Au niveau mycologique, le diagnostic repose sur l'examen mycologique d'un prélèvement respiratoire et sur la recherche d'anticorps spécifiques dirigés contre Aspergillus dans le sérum :
- L'examen mycologique permet de mettre en évidence la colonisation pulmonaire par Aspergillus. Il comprend un examen microscopique du prélèvement (avec ou sans coloration) à la recherche de filaments mycéliens (ou hyphes) caractéristiques d'Aspergillus (filaments fins, septés, à bord parallèles et ramifiés à 45°). Il comprend également une mise en culture du prélèvement pour mettre en évidence, identifier et tester la sensibilité aux antifongiques du champignon.
Aspect macroscopique de colonies d'A. fumigatus, d'A. flavus et d'A. niger isolées en culture mycologique
D'autres examens mycologiques peuvent aussi être effectués sur les prélèvements respiratoires pour rechercher le champignon, dont la recherche d'ADN d'Aspergillus par PCR ou la recherche d'antigène galactomannane, un composant spécifique de la paroi du champignon.
- Le diagnostic sérologique permet quant à lui de mettre en évidence une réponse immunologique de l'organisme vis à vis d'Aspergillus, reflet le plus souvent d'une colonisation chronique. Il repose sur la recherche d'IgG spécifiques anti-Aspergillus généralement par deux techniques différentes : une de dépistage et une de confirmation. Un dosage itératif des anticorps, semestriel ou annuel, peut également être intéressant dans le suivi de la pathologie.
Du fait de son omniprésence dans l'environnement, l'élimination complète de l'exposition pulmonaire aux conidies d'Aspergillus est pratiquement impossible.

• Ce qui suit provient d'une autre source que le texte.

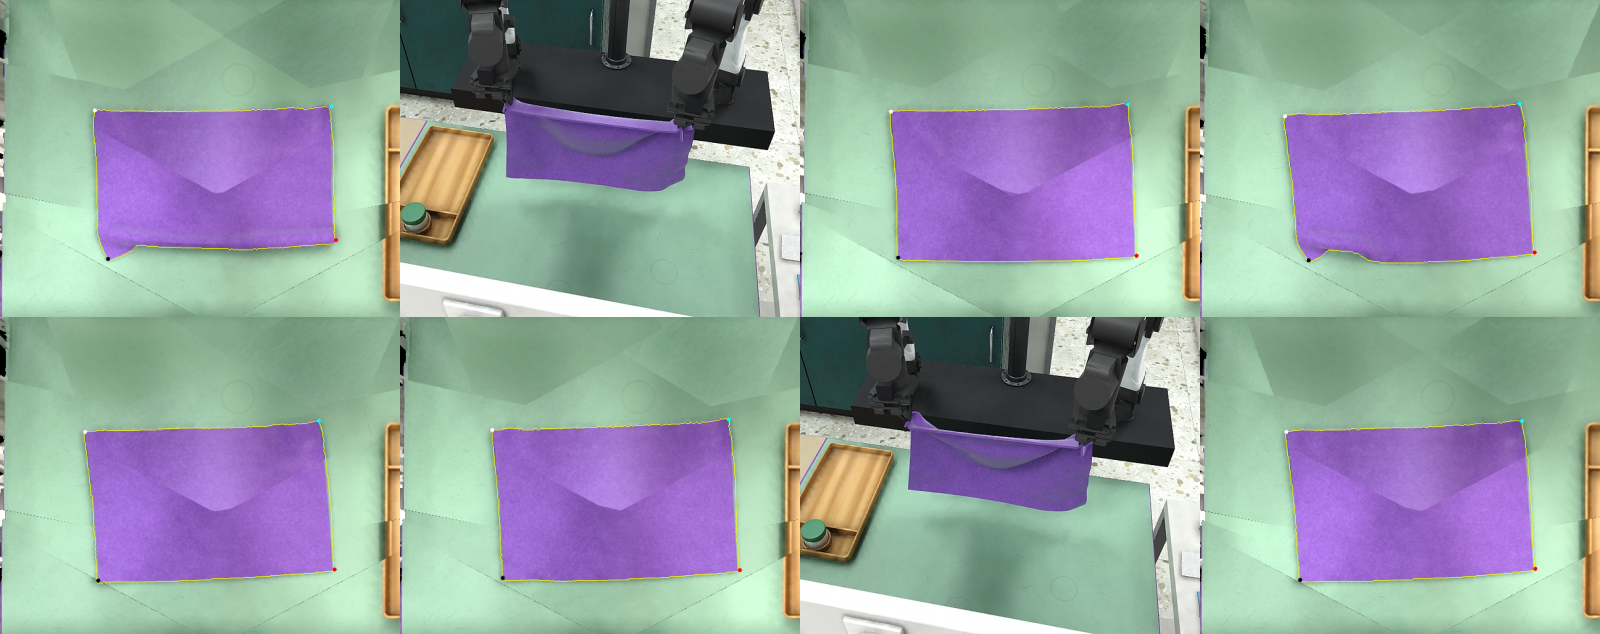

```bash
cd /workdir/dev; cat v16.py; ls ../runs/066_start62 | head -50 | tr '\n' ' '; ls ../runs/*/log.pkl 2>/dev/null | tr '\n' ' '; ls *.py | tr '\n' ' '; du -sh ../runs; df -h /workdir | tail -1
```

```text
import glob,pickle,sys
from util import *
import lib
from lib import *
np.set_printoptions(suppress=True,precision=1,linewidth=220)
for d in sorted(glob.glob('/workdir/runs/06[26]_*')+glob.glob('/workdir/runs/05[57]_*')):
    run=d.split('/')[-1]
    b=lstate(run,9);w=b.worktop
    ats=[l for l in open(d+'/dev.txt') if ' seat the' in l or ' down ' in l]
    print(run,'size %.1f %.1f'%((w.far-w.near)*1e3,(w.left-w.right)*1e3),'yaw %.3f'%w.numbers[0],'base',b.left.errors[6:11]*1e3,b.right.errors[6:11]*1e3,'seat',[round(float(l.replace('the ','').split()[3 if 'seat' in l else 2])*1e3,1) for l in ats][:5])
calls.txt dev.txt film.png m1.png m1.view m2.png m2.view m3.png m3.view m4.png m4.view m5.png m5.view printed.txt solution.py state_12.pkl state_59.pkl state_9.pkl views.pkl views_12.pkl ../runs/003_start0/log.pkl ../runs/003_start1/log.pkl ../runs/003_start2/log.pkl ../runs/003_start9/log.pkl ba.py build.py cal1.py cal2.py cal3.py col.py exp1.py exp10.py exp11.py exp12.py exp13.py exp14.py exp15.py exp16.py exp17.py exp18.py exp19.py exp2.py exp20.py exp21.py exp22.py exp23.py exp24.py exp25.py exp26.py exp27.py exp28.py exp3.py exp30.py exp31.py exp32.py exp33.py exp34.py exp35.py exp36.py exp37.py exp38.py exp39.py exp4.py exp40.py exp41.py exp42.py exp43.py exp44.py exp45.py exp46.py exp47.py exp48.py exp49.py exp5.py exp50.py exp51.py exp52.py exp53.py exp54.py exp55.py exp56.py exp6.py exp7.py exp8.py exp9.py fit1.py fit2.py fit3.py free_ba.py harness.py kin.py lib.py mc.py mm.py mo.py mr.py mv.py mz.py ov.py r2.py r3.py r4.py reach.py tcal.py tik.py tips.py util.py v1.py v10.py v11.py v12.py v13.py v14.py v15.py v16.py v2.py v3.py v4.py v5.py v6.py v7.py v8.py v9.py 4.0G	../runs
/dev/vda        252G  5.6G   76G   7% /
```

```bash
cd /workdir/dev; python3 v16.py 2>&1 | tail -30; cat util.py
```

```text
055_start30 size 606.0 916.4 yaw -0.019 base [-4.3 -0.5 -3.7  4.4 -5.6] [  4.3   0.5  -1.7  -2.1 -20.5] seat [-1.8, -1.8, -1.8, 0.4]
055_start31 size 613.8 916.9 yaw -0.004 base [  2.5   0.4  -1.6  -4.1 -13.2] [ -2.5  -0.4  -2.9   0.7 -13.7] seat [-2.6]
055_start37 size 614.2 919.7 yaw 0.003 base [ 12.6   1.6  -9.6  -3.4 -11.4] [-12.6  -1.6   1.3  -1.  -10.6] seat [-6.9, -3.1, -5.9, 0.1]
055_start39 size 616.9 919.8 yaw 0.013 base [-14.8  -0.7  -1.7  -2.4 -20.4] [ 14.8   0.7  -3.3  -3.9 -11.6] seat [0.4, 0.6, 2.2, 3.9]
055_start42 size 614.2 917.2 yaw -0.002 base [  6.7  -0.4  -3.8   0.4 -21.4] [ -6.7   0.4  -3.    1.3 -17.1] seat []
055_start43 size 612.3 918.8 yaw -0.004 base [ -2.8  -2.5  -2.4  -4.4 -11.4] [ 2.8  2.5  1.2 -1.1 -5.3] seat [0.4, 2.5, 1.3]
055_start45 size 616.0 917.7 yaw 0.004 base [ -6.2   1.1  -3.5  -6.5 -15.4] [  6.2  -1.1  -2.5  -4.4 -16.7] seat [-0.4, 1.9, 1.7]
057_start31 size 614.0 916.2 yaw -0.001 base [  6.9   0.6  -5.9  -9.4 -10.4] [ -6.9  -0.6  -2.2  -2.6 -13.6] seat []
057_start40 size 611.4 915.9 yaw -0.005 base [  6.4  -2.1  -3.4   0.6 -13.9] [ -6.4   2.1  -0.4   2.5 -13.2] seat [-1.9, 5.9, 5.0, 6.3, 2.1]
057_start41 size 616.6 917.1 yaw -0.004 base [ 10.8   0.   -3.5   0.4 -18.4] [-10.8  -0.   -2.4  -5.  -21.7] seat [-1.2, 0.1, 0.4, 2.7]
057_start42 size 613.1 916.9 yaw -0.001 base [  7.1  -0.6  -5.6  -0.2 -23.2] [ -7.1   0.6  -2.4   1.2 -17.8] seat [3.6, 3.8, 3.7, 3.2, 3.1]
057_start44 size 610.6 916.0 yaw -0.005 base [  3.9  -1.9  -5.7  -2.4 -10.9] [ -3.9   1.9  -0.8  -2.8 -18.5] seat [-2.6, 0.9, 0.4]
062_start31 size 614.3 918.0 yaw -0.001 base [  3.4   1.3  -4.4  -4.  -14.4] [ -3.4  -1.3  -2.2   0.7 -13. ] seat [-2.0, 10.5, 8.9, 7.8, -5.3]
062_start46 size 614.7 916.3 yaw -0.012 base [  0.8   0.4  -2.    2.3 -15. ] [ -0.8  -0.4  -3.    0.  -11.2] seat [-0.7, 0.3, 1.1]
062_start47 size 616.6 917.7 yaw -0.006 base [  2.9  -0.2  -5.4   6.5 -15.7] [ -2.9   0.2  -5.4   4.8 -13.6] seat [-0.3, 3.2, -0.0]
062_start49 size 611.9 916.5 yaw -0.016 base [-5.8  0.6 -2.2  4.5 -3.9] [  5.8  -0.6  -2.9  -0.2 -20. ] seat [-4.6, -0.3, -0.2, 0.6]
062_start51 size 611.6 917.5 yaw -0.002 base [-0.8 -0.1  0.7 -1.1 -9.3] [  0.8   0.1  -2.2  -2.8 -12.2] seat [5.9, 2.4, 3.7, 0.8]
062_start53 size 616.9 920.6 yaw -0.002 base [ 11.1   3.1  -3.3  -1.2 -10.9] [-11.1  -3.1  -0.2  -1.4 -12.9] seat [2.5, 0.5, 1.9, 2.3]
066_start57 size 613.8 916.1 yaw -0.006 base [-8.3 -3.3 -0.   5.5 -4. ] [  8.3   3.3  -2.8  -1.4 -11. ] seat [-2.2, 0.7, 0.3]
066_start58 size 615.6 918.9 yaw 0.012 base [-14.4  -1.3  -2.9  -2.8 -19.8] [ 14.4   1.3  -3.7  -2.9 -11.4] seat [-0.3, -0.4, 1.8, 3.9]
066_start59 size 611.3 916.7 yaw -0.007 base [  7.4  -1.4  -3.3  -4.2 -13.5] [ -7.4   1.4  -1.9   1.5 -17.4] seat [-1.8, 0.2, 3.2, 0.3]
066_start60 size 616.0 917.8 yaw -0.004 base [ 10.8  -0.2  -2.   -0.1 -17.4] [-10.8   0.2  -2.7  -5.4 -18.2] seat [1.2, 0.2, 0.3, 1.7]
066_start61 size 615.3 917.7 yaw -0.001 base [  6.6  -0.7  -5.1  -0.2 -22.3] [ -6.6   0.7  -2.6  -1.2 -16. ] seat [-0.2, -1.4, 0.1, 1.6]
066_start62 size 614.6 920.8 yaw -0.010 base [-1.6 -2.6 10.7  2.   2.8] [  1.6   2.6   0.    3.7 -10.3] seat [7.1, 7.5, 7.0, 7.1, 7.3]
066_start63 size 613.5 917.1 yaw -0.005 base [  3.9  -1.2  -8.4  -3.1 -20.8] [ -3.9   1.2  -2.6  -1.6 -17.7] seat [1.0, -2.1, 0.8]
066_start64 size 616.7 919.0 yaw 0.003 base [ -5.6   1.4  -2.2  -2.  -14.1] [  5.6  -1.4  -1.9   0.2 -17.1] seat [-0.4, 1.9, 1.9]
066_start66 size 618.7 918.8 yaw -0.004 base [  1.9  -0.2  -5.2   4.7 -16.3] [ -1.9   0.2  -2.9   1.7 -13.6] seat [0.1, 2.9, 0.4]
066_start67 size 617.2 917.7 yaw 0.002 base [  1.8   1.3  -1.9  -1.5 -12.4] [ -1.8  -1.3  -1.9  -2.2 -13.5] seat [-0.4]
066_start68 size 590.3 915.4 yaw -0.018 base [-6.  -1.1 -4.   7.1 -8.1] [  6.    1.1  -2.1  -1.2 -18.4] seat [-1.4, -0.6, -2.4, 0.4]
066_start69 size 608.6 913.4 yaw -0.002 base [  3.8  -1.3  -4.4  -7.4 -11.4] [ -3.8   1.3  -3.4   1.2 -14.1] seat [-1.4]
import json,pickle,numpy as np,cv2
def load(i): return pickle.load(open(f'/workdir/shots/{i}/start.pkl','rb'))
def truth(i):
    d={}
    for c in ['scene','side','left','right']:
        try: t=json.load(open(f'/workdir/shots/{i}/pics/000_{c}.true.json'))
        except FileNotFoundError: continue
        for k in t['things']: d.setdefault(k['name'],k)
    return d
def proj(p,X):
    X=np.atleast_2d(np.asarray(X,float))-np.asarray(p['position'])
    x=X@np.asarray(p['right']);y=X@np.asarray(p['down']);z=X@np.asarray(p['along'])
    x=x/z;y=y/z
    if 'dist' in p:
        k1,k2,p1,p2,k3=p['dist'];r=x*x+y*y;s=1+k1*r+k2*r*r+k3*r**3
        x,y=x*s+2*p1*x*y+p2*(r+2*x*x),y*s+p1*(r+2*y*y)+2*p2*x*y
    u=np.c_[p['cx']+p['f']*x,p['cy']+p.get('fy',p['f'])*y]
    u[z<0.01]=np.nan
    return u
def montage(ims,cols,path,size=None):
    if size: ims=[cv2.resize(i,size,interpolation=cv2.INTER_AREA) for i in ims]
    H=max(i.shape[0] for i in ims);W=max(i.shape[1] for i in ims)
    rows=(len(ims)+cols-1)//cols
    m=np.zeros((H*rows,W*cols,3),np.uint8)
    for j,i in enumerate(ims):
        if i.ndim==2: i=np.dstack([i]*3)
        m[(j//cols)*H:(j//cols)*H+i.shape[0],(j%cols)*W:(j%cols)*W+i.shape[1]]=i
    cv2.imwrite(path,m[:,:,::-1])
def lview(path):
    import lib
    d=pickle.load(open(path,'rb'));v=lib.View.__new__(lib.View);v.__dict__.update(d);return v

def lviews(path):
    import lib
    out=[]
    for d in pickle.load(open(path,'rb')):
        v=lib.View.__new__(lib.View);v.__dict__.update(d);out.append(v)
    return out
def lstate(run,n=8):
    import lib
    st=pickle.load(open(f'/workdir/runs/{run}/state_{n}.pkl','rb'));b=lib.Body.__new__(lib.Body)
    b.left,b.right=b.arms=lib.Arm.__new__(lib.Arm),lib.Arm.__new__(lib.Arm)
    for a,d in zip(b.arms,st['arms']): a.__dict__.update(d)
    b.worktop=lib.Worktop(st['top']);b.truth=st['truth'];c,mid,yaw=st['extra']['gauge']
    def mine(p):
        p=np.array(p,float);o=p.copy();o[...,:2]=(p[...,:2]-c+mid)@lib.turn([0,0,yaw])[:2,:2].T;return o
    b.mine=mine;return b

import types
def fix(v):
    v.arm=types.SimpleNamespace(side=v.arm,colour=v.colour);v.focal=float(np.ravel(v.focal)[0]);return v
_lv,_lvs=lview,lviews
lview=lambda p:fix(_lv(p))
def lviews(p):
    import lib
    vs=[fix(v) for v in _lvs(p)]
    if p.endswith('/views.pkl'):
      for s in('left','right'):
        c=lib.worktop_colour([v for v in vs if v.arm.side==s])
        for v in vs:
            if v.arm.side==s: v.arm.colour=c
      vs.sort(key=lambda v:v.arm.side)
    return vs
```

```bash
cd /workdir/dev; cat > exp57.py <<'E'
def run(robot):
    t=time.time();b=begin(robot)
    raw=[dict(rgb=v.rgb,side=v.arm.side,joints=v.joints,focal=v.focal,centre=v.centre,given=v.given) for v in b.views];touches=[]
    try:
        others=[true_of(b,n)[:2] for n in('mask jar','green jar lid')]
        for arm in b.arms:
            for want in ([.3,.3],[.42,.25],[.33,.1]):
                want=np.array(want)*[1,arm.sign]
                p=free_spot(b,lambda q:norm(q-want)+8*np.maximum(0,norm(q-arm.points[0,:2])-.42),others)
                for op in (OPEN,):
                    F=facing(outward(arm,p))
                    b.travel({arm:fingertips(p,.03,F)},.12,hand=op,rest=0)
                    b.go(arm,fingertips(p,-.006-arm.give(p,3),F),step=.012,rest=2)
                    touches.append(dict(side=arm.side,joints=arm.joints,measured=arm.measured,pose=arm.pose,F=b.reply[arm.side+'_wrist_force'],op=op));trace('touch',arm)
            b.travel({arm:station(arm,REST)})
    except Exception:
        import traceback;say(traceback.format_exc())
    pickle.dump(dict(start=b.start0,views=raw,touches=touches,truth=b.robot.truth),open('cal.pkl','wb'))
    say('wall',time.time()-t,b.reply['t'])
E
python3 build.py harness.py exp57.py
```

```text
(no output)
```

Cependant, chez les personnes à risque d'APC, il est possible de réduire l'intensité de l'exposition en évitant les lieux potentiellement riches en conidies tels que les greniers, les caves, les zones avec des végétaux en décomposition (compost, feuilles mortes...), les zones de travaux ou les fermes. Le port d'un masque de protection respiratoire est fortement recommandé si ces zones ne peuvent être évitées.
De plus certaines activités, telles que les travaux agricoles, le jardinage, le bricolage avec production de poussières sont considérées comme à haut risque d'exposition aux conidies d'Aspergillus et doivent être limitées autant que possible ou effectuées en portant également un masque de protection.
Enfin, l'entretien intérieur du domicile est primordial pour limiter l'exposition, comprenant entre autres un dépoussiérage régulier des meubles et surfaces, une élimination des tapis pouvant regorger de conidies et un nettoyage en profondeur (voire rénovation) des zones présentant des traces de moisissures visibles.